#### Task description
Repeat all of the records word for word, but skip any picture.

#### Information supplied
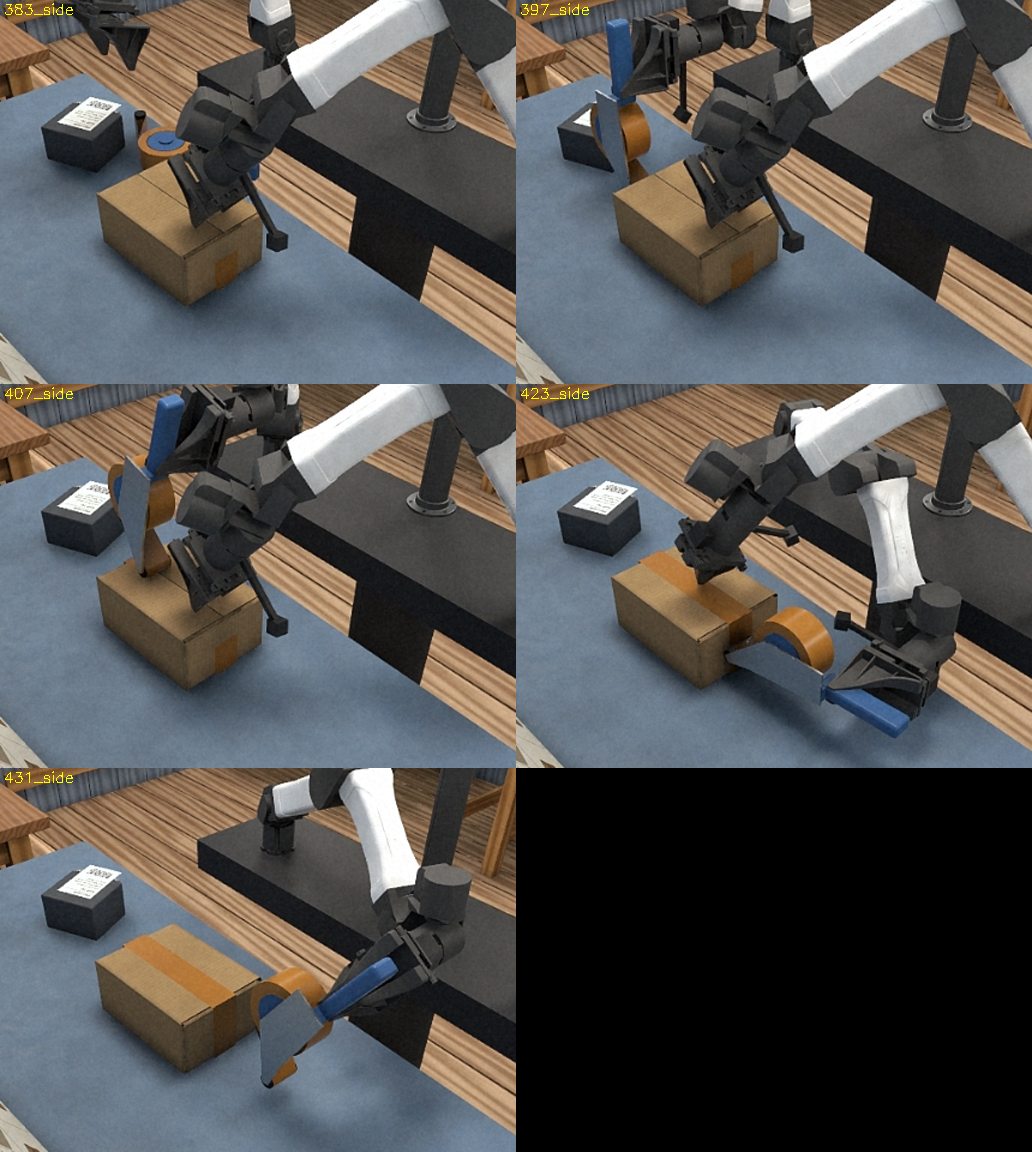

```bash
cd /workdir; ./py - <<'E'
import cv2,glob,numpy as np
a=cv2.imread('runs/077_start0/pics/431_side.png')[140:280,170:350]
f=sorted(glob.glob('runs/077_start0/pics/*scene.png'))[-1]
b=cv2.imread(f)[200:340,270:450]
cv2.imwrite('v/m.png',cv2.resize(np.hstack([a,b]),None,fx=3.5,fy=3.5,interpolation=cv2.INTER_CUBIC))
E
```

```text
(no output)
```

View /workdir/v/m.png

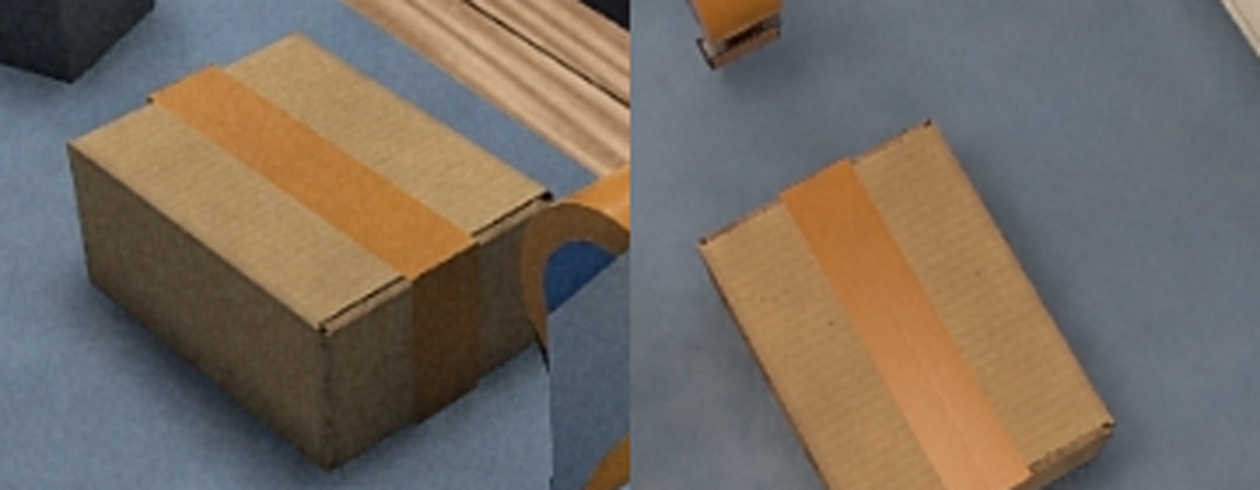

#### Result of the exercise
```bash
cd /workdir; ./py - <<'E'
import cv2,glob,numpy as np
a=cv2.imread('runs/077_start0/pics/431_side.png')[140:280,170:350]
f=sorted(glob.glob('runs/077_start0/pics/*scene.png'))[-1]
b=cv2.imread(f)[200:340,270:450]
cv2.imwrite('v/m.png',cv2.resize(np.hstack([a,b]),None,fx=3.5,fy=3.5,interpolation=cv2.INTER_CUBIC))
E
```

```text
(no output)
```

View /workdir/v/m.png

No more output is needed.